One fraction is enough. You don't need to finish the recipe.
Words your child is learning
- Scale by a fraction — make something a fraction's worth of its original size. Halving a recipe is scaling by 1/2.
If your child says…
"This is easy." Good. Ask them why
2/3 × 3/4ends up smaller than either piece you started with. That's the surprise worth sitting with.
"This is hard." Also good. Grab graph paper. Draw a rectangle, split it into rows and columns, shade the parts. The picture does the heavy lifting. The rule comes after the picture makes sense.
"I don't want to." Fair. Skip the worksheet feel. Open the fridge, find one container, and ask: "If we used half of this, how much would that be?" One question. Done. Math lives in those small moments.
A note on common mix-ups
You don't need common denominators to multiply fractions — that's only for adding. For multiplying, just multiply the tops, then multiply the bottoms. That's it.
What's next
In our next session, we'll start dividing fractions. There's another surprise waiting: dividing by a fraction sometimes makes the answer bigger than what you started with. We'll see why.
Thanks for taking a minute tonight. These small kitchen-table moments are where math lives.
— Math for Young Minds
🔑 Cheat sheet (visual)
🔑 Multiplying fractions = scale by a fraction
Picture 1 — Whole × fraction: 4 × 2/3
┌───┬───┐ ┌───┬───┐ ┌───┬───┐ ┌───┬───┐
│ ▓ │ ▓ │ │ ▓ │ ▓ │ │ ▓ │ ▓ │ │ ▓ │ ▓ │
└───┴───┘ └───┴───┘ └───┴───┘ └───┴───┘
2 thirds 2 thirds 2 thirds 2 thirds
4 groups of 2/3 = 8/3 = 2 2/3
Count the shaded pieces: 8 thirds. ✨
Picture 2 — Fraction × fraction: 2/3 × 3/4
Take 3/4 of a square. Then take 2/3 of that.
← 3/4 wide →
┌───┬───┬───┲━━━┓
│ ▓ │ ▓ │ ▓ ┃ ┃ ↑
├───┼───┼───╂───┨ 2/3
│ ▓ │ ▓ │ ▓ ┃ ┃ tall
┝━━━┿━━━┿━━━╋━━━┩ ↓
│ │ │ │ │
└───┴───┴───┴───┘
shaded: 6 little boxes
total : 12 little boxes
2 3 2 × 3 6 1
─── × ─── = ─────── = ── = ─
3 4 3 × 4 12 2
😲 Smaller than both 2/3 and 3/4!
How to read the sign
top × top
┌──── multiply the tops
│
2 3 ↓ 2 × 3 6
─── × ─── = ─────────── = ────
3 4 3 × 4 12
↑
└──── multiply the bottoms
(no common denominator needed!)
Say it: "two-thirds of three-fourths." The word of = ×.

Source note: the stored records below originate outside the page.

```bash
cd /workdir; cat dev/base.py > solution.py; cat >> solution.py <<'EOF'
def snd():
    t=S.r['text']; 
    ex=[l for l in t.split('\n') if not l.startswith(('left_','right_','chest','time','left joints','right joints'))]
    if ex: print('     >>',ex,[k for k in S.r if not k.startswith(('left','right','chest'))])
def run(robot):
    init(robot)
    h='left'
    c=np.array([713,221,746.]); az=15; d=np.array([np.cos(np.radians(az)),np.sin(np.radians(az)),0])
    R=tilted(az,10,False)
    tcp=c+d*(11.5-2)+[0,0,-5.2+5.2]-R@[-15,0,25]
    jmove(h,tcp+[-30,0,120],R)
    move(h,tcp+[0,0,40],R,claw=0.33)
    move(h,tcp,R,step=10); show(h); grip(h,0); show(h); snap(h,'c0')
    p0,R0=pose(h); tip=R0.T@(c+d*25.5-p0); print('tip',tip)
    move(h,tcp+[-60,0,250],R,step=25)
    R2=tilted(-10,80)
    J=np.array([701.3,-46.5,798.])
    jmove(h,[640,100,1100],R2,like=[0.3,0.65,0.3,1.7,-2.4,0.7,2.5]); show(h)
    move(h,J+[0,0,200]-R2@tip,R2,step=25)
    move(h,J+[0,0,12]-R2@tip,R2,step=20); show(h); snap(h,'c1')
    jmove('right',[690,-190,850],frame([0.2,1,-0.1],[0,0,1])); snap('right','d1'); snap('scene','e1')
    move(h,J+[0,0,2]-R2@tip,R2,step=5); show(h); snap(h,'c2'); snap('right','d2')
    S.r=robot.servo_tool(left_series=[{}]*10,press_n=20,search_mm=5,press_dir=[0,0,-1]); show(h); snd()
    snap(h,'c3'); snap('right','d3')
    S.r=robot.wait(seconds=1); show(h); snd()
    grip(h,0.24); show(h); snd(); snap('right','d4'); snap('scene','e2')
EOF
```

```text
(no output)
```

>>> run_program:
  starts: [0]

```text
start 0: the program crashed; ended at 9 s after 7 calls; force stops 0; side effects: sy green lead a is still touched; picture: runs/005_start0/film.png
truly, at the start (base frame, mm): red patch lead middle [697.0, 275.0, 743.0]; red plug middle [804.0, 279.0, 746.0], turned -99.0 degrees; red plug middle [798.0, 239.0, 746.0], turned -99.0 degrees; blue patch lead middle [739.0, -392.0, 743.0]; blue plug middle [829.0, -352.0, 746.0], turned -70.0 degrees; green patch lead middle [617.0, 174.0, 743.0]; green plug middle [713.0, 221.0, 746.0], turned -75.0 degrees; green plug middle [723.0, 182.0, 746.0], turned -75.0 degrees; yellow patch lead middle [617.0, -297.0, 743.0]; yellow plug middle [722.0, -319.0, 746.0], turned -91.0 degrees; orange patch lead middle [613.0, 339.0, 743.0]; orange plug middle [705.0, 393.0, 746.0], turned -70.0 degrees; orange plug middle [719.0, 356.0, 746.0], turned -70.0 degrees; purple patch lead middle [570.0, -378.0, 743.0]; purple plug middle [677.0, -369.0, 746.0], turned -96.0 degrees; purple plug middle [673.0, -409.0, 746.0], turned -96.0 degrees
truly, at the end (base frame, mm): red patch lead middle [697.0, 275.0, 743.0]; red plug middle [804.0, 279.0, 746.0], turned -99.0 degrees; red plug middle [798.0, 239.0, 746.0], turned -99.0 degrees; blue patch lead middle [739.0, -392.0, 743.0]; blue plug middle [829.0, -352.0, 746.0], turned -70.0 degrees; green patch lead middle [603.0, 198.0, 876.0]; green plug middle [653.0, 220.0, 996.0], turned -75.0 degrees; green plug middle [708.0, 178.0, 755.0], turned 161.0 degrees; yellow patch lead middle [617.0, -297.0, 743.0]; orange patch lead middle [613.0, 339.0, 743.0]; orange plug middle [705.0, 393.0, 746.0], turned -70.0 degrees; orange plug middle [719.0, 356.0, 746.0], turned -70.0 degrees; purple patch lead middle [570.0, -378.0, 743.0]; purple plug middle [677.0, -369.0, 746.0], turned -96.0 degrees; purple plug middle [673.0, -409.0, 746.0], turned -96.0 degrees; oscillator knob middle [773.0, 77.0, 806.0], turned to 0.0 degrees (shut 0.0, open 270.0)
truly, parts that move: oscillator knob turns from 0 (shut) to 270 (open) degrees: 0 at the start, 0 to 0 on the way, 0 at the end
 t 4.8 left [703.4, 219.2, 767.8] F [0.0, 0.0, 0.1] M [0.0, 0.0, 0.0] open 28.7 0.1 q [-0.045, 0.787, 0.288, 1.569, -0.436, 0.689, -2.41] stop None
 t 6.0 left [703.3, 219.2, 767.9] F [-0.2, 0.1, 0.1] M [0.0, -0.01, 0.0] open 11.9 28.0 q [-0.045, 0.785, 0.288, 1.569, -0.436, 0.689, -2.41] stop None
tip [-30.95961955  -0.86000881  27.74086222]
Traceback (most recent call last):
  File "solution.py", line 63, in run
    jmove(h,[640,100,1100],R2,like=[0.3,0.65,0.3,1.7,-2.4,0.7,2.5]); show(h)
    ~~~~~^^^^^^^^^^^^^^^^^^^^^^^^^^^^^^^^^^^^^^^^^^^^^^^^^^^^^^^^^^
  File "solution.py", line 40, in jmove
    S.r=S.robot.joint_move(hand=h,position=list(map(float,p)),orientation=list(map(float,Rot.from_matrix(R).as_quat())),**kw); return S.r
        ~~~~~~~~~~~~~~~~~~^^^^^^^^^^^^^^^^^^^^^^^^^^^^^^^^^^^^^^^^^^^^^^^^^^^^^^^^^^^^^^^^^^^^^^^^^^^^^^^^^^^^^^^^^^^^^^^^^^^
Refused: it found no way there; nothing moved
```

When does the answer shrink?
| ✅ Result is SMALLER when... | ❌ Result is BIGGER when... |
|---|---|
| you scale by a fraction < 1 | you multiply by a whole number ≥ 1 |
1/2 × 1/2 = 1/4 |
4 × 2/3 = 8/3 |
| half of a half is a quarter | 4 groups of 2/3 is more than 2/3 |
Multiplying by less than 1 → you get a part of the other number.
You try — 1/2 × 1/2
┌───┬───┐ ┌───┬───┐
│ ▓ │ ▓ │ → │ ▓ │ │
├───┼───┤ ├───┼───┤
│ │ │ │ │ │
└───┴───┘ └───┴───┘
half shaded half of that half
➤ 1/2 × 1/2 = ___
Answer:
1/4
🍰 Stretch — half a batch
Recipe needs 3/4 cup sugar. Make 1/2 batch.
1 3 1 × 3 3
─── × ─── = ─────── = ─── cup
2 4 2 × 4 8
➤ 3/8 cup of sugar 🥄
🏠 Take home: halve a cookie recipe · double pancakes · cut a salad in thirds. Multiply every fraction!